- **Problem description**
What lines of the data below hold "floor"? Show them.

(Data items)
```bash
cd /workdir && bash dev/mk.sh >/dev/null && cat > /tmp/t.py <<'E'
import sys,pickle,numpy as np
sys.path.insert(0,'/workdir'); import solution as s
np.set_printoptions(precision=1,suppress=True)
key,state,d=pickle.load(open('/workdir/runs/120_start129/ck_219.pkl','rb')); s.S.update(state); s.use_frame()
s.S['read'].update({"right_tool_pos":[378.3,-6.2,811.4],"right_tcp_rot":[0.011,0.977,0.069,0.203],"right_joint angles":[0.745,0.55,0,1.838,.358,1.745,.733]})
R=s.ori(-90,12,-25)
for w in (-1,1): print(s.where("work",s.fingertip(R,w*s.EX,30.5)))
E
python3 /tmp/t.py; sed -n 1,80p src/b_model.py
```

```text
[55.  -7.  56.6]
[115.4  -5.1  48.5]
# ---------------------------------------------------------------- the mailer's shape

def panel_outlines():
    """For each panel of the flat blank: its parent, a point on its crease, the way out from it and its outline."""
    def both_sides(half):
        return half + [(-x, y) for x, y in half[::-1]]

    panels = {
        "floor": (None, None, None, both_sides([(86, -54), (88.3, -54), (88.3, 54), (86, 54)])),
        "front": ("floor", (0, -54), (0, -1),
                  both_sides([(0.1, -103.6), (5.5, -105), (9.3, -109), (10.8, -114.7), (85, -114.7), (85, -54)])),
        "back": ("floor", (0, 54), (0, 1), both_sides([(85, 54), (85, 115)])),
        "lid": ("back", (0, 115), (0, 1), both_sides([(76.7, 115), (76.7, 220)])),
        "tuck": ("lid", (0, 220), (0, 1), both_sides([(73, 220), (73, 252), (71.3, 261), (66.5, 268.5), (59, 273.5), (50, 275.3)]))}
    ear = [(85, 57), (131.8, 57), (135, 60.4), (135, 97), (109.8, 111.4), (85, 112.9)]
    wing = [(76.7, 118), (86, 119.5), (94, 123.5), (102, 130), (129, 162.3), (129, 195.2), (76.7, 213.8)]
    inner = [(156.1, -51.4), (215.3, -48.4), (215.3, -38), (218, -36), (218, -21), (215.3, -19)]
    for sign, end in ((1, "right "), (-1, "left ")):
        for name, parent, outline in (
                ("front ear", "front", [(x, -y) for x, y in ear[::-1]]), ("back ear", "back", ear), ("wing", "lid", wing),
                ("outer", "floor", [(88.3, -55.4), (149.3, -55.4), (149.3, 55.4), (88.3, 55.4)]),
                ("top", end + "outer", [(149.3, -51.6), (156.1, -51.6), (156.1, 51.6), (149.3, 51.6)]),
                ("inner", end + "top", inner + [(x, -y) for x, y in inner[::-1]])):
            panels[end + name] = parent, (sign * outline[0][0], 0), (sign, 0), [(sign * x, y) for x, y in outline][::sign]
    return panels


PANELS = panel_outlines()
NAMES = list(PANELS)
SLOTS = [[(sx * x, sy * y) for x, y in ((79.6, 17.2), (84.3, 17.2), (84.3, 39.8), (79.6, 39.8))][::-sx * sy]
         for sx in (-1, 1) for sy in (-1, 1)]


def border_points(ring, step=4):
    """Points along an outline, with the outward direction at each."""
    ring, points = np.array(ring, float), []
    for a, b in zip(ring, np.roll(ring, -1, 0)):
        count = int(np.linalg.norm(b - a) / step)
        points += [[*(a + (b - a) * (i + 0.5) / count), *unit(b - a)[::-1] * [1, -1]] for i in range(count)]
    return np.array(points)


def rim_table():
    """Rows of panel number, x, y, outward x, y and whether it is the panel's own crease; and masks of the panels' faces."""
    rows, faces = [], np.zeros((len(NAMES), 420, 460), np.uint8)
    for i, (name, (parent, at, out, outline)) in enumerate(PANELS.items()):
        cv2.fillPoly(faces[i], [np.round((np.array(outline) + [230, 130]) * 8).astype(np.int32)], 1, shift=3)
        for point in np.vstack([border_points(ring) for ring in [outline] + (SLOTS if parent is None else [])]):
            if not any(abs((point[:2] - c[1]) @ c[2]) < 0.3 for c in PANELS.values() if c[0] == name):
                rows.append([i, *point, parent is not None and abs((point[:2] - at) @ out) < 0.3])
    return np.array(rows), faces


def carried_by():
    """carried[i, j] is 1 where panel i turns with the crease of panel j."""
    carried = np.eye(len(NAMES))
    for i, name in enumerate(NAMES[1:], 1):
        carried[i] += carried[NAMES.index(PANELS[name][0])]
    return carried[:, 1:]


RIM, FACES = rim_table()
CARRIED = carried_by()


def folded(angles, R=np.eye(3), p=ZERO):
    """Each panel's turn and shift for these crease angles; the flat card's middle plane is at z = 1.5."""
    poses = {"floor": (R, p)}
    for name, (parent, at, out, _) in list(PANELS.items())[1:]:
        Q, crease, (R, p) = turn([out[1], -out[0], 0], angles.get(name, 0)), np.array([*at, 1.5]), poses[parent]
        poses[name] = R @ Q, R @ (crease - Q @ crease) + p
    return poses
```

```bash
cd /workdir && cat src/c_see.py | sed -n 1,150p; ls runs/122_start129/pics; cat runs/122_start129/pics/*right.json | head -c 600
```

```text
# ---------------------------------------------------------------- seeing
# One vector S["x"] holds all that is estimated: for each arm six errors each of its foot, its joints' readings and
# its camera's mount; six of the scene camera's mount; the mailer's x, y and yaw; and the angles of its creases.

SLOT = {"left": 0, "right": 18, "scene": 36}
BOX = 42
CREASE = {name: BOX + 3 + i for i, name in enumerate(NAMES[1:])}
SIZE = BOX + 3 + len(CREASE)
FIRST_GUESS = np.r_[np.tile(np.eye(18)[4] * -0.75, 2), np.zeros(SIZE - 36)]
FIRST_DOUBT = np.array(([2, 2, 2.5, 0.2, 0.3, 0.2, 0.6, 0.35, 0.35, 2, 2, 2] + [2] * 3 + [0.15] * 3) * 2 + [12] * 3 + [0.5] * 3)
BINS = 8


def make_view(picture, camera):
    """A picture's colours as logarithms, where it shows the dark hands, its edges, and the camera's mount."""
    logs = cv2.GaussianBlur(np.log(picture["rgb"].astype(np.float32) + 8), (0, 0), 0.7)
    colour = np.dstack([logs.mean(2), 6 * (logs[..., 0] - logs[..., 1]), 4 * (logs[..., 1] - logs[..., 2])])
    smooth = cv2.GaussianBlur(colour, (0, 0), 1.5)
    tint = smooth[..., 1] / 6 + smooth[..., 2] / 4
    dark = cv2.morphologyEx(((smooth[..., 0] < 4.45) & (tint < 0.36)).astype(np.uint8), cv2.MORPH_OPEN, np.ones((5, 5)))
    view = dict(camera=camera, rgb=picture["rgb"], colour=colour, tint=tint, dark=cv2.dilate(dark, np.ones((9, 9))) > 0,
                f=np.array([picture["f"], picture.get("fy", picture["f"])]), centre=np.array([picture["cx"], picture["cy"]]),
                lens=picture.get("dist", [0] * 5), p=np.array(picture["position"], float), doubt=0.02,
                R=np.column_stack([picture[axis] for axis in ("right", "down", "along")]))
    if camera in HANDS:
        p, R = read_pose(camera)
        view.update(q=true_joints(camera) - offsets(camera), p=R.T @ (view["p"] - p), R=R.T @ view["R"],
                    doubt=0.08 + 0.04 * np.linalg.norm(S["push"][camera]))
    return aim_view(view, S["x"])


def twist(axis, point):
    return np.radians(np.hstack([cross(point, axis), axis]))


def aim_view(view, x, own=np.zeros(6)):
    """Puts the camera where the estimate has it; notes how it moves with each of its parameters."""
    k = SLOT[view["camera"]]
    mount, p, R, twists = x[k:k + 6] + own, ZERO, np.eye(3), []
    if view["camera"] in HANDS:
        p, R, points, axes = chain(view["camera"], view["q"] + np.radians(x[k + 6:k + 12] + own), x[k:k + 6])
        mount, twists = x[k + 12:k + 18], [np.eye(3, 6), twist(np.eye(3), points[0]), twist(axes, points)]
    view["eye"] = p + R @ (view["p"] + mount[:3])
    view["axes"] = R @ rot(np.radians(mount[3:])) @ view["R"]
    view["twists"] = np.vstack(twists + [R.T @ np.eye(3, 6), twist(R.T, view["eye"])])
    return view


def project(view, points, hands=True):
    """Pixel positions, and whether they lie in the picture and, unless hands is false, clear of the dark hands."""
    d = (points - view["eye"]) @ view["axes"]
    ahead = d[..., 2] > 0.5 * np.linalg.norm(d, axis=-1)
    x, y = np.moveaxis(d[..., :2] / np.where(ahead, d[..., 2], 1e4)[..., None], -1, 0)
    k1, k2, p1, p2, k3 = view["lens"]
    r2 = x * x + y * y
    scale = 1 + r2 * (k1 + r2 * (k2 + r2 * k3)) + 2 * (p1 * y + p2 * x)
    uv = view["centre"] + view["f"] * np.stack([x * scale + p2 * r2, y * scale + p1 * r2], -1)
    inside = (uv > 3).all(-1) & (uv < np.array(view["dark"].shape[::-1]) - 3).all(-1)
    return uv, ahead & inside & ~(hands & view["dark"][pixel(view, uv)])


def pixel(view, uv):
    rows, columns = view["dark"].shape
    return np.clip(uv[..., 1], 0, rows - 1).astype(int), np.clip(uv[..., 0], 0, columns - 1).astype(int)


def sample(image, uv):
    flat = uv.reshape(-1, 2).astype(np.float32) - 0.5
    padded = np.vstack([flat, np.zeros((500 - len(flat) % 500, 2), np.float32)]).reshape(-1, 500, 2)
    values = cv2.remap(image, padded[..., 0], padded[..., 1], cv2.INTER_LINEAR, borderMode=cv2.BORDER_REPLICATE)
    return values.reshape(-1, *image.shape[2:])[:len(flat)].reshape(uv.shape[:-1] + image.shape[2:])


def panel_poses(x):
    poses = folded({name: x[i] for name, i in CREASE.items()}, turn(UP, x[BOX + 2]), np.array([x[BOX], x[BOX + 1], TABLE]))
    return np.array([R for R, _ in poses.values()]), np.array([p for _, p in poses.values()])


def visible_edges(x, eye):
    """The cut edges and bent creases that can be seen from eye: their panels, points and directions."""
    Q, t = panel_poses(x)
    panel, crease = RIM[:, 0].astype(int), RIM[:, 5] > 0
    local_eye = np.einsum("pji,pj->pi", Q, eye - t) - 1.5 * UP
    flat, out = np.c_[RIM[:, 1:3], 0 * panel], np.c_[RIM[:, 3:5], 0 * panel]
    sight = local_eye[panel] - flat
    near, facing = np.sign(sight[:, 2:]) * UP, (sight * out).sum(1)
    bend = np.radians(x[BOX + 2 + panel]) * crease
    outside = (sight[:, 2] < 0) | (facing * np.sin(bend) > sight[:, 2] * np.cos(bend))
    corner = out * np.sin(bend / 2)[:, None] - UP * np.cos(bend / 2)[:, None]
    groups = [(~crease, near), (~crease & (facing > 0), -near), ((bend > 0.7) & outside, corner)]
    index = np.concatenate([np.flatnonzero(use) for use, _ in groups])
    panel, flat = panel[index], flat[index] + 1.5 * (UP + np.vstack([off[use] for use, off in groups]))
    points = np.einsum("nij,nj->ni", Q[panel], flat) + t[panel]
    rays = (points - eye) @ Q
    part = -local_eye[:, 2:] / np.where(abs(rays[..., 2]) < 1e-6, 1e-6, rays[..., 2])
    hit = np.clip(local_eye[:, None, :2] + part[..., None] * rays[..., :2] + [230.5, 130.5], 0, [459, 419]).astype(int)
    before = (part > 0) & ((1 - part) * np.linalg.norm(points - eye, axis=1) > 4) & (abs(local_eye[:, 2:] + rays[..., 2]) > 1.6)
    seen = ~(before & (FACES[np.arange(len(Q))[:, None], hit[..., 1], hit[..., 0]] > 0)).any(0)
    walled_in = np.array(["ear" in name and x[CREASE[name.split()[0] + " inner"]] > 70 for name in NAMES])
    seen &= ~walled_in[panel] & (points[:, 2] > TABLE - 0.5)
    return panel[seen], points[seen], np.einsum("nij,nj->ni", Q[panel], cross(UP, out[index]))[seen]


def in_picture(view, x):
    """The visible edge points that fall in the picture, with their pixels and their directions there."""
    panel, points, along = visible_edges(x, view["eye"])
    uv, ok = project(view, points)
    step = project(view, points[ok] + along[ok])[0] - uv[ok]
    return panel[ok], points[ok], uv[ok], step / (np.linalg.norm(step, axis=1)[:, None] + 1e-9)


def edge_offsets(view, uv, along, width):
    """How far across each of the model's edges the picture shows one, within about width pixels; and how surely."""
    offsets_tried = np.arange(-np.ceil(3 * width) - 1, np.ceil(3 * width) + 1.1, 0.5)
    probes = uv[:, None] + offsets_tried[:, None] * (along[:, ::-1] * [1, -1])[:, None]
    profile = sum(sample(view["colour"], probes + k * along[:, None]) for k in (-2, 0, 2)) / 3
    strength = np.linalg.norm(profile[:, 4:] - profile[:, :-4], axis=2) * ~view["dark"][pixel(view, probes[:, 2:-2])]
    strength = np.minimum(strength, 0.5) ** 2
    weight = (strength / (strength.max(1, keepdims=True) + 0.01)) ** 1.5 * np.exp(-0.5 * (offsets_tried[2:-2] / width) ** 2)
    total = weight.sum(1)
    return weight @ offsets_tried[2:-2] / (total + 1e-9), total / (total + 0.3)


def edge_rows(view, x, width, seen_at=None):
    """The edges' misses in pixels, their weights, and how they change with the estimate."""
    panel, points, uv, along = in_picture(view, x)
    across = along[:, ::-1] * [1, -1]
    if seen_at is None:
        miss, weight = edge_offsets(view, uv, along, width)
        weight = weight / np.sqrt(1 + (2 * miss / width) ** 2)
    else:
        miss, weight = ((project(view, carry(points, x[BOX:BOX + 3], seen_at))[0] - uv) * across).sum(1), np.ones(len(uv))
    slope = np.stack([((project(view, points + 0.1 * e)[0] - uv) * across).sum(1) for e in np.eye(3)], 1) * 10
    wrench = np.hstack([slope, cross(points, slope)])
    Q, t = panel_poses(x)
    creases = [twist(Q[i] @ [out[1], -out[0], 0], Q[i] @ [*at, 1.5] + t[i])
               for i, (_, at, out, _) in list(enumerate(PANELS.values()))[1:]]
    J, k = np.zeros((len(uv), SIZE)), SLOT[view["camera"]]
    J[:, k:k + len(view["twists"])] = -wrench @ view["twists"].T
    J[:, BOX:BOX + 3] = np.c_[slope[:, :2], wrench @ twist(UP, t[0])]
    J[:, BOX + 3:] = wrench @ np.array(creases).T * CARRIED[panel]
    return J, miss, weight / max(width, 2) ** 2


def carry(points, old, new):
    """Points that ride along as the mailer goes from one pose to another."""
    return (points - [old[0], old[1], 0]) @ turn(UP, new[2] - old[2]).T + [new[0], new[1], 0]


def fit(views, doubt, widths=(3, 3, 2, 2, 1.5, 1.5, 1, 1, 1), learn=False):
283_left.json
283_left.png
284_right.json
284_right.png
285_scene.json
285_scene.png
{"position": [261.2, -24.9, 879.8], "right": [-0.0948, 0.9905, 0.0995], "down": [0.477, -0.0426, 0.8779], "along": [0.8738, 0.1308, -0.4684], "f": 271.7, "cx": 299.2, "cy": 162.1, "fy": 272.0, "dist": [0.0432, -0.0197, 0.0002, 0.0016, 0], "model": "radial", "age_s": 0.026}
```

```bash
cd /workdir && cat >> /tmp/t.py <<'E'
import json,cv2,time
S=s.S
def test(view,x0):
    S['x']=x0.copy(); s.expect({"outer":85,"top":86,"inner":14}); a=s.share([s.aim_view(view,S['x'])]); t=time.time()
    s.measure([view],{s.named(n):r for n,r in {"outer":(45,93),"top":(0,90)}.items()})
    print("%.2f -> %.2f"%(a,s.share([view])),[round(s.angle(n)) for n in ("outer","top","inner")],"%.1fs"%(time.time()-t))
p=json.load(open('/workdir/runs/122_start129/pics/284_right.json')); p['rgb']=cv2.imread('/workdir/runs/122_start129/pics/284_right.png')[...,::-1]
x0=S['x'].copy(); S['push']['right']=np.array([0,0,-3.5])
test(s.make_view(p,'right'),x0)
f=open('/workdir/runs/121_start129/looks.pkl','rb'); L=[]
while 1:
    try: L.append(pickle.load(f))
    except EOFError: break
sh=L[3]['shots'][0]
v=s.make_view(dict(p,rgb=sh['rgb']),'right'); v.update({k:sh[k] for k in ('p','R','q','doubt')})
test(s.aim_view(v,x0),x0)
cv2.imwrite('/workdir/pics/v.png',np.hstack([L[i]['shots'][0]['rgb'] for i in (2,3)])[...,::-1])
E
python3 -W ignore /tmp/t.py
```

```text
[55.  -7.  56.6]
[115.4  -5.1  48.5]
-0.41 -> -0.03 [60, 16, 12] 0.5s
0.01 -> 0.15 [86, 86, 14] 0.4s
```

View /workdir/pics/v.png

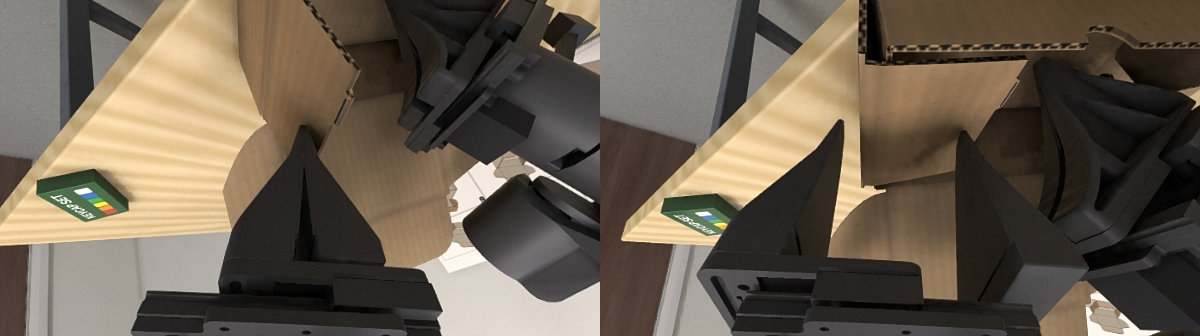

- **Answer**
        "floor": (None, None, None, both_sides([(86, -54), (88.3, -54), (88.3, 54), (86, 54)])),
        "front": ("floor", (0, -54), (0, -1),
        "back": ("floor", (0, 54), (0, 1), both_sides([(85, 54), (85, 115)])),
                ("outer", "floor", [(88.3, -55.4), (149.3, -55.4), (149.3, 55.4), (88.3, 55.4)]),
    poses = {"floor": (R, p)}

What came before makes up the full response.